Steve raises an eyebrow as he opens the door to leave. “Because it’s not true,” he says mildly, and then the door is swinging shut behind him and Tony realizes his mouth is hanging open. Tony glances around the room and sees similarly surprised expressions; Natasha snorts, trying not to laugh, and Tony rushes out into the hall.
“But it says so in your file!” he calls out at Steve’s receding back.
“Guess they don’t know everything about me after all.”
***
He doesn’t see Steve again until their next battle, but when they shuffle into the debriefing room exhausted and covered in alien blood, he says, “So, you and Agent Carter, huh?”
Steve stares at Tony, uncomprehending. It takes him about three seconds to page back in their last conversation, and then he rolls his eyes. “No. Stark, you really don’t want to go there.”
“Curiosity is in my nature, I’m a scientist. One of the showgirls when you were doing your spangly act?”
“No, and I’m serious, you’re going to get yourself in trouble if you keep asking.” But once he’s started, Tony can’t help himself, and he needles Steve every opportunity he gets.
***
“Army nurse? USO girl? French prostitute?”
Tony hears Steve’s exasperated sigh over the commlink as he fires another repulsor blast. “Not even close.”
***
Digging in to delivery Chinese food during a break in an all-day briefing, Tony pulls out his last idea: “Childhood friend or school sweetheart, from before you became Mister Muscles?”

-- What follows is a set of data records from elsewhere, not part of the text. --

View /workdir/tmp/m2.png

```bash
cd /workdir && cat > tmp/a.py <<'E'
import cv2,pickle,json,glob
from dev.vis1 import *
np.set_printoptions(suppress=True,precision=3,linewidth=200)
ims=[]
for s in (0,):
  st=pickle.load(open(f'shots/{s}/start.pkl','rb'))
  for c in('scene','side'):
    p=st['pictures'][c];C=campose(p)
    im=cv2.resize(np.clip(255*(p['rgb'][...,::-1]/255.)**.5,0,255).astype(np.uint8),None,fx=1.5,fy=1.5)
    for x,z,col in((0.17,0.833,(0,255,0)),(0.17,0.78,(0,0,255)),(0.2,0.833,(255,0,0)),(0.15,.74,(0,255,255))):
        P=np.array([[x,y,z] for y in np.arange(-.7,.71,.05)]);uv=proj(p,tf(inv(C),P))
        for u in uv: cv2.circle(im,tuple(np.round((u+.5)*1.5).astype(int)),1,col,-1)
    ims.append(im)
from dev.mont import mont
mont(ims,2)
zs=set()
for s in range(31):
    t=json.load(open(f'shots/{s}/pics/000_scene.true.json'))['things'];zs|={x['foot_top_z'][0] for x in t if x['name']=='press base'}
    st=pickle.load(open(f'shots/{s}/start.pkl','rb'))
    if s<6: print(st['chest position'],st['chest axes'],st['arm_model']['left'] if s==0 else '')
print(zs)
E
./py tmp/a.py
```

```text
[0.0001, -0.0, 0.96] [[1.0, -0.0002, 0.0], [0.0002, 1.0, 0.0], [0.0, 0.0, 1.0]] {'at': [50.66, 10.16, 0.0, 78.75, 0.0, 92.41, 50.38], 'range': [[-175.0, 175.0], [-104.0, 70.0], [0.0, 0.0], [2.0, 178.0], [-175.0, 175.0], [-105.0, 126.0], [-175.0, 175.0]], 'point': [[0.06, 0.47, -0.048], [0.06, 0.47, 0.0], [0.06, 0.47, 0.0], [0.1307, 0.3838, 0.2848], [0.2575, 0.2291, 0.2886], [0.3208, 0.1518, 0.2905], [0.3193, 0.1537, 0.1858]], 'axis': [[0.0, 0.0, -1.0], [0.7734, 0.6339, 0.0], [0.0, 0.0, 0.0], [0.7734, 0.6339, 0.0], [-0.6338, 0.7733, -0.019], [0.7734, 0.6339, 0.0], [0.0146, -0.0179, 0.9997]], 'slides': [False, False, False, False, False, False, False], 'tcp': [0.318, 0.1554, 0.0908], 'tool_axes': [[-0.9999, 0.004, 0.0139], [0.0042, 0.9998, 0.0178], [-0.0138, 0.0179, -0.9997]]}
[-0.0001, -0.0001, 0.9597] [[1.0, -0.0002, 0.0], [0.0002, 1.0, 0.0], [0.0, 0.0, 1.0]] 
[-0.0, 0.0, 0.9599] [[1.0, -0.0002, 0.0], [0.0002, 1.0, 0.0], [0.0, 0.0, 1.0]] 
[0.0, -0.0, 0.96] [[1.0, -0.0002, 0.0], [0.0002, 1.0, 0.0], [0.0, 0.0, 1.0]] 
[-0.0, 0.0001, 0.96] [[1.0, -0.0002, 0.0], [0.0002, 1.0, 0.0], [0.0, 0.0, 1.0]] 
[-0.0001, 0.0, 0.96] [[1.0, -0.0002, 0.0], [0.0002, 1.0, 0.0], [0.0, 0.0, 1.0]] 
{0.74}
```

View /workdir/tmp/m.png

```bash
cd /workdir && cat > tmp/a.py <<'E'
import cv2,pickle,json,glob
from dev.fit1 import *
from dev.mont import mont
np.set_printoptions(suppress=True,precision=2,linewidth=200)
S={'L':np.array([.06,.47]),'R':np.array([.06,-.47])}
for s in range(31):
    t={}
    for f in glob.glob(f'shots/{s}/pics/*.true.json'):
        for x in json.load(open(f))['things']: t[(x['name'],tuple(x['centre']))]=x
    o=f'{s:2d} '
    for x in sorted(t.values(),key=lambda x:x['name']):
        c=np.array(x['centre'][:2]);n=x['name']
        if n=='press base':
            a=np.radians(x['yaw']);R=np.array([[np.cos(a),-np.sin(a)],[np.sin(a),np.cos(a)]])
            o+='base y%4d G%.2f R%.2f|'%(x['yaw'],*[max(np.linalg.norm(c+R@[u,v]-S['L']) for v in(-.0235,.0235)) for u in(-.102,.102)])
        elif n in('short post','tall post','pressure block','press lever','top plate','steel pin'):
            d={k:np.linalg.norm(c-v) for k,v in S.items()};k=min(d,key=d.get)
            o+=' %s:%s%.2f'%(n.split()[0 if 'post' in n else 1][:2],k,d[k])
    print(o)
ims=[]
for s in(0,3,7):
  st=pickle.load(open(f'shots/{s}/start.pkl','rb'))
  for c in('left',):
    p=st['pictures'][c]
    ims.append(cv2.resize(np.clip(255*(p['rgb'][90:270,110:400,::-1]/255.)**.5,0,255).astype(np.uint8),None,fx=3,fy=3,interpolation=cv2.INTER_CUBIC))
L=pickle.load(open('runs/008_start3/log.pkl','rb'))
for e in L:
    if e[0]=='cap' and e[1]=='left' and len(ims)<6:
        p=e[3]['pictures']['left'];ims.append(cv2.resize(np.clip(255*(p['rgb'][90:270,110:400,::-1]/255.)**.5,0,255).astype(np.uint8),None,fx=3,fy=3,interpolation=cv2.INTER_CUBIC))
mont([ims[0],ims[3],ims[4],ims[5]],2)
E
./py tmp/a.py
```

Steve shakes his head, mouth full of lo mein, and Tony slams his plate on the table. “Okay, we’ve been through every woman you could possibly have ever known. Obviously you’re lying and this was just a ploy to get me off your back.”
“I’m not lying,” Steve replies, and takes another bite.
“He never said it was with a woman,” Clint supplies helpfully, and Tony watches in amazement as a rosy blush rises on Steve’s cheeks.
“Oh, this is too good to be true. Captain Gay America? Fox News will have a field day with that one. I guess the outfit was a giveaway.”
“Hey, don’t make fun of the suit,” Steve replies, brows drawing together. “I hope this is the end of your interrogation, Stark.”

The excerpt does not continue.